I hear a sharp intake of breath. “Okay, what about the contours? Is it unexpectedly flat, considering the shape of the mountain?”

“Yes. Why?”

“Fill. Landfill. Digging tunnels these days is easy with the right machinery, especially if you have plenty of dough and come from Hong Kong. The problem is where to dump the extracted material. What are the dimensions of the flat area?”

“More than a hundred yards long, about twenty wide.”

He whistles. “Just what I thought. Except that I was expecting them to have dumped the fill over the cliff on the sea side. That’s how I saw it, but I must have got that detail wrong. That’s why I was checking out the cliff with my scope that day on the boat.”

“You saw it?”

“I trained in the States for three months in the eighties. They let me take a remote viewing course. I’ve been trying to use it on the Yips for years. Recently I saw tunnels and landfill-and a lot of other things. But I didn’t know where in the world they were.”

“D’you want to come over here now?”

“No. This isn’t the moment. If we raid now, all we end up with is empty properties that could have been used by anyone. You can bet the Yips have plenty of backup alibis. But they have to visit Vulture Peak soon.”

“Why?”

“Because the clerk and the boat boy have disappeared. They need to know why, and they need to do the investigating themselves. They have no choice. I know they arrived back here in Hong Kong from a trip to Beijing yesterday, so they probably held consultations with their cadres. I have my nerds checking all flight bookings from Hong Kong to Thailand. It’s important that I reach Phuket before they do, so as soon as I see they’ve reserved a flight, I’ll get on an earlier one. Don’t call me again. I’ll send an SMS.” He hangs up.

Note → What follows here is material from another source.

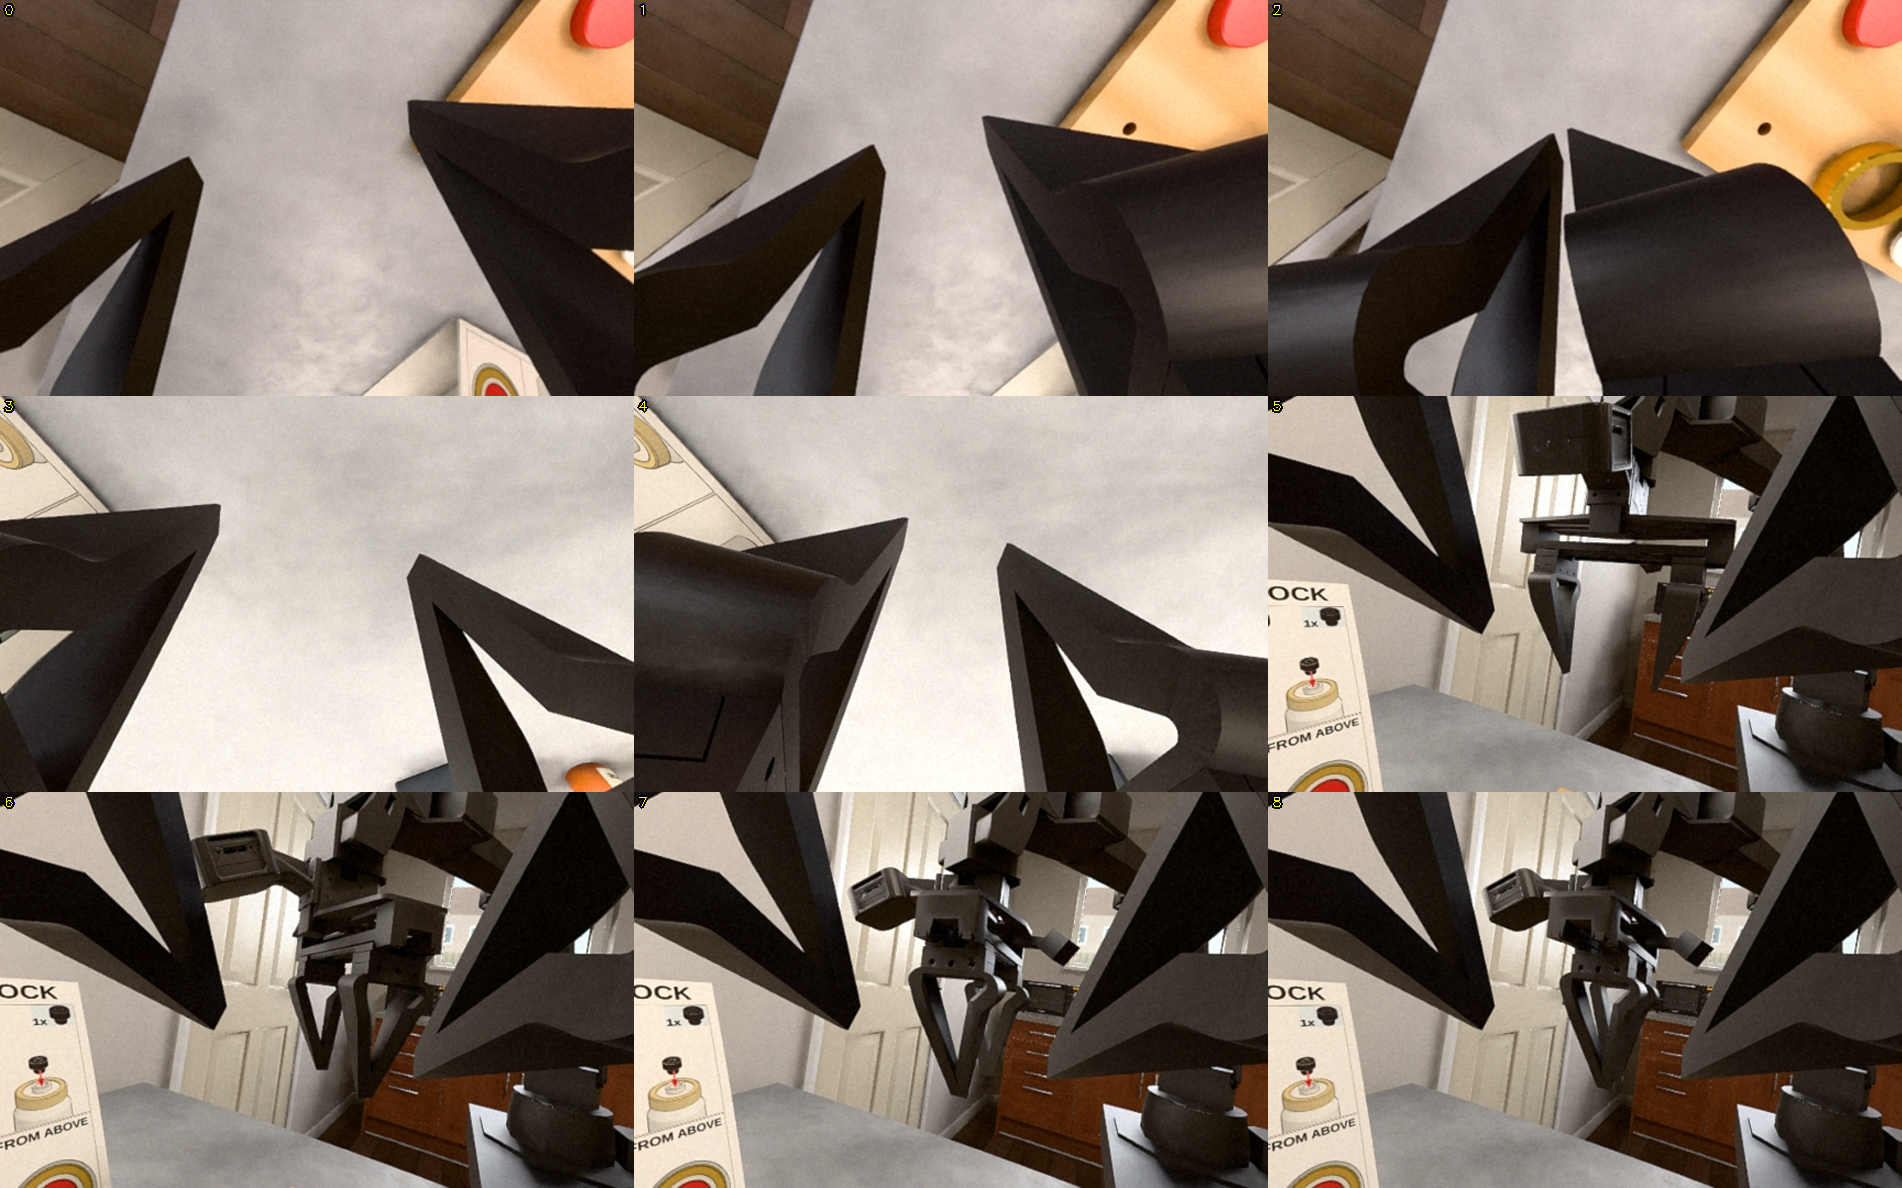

Now I’m all alone on the hill without a taxi. I shrug and call the chopper company to send someone to pick me up. At the airport I go straight to the computers to access Wikipedia. Remote viewing (RV) is the apparent ability to gather information about a distant or unseen target using paranormal means, in particular, extra-sensory perception (ESP) or sensing with mind. Scientific studies have been conducted, and although some earlier, less sophisticated experiments produced positive results, none of the newer experiments concluded with such results when under properly controlled conditions, and therefore, like any other forms of ESP, constitutes pseudoscience. ^ [1][2][3][4] Typically a remote viewer is expected to give information about an object that is hidden from physical view and separated at some distance. ^ [5][6][7] The term was introduced by parapsychologists Russell Targ and Harold Puthoff in 1974. ^ [8] Remote viewing was popularized in the 1990s, following the declassification of documents related to the Stargate Project, a $20 million research program sponsored by the U.S. Federal Government to determine any potential military application of psychic phenomena. Although one Stargate viewer was awarded in 1984 a legion of merit for determining “150 essential elements of information (…) unavailable from any other source,” ^ [9] the program was eventually terminated in 1995, citing a lack of documented evidence that the program had any value to the intelligence community. ^ [10]

Back in Bangkok I take a cab to the station and race up the stairs to Vikorn’s office. He listens to my breathless report without comment, nods, and jerks his chin at the door as a sign for me to leave.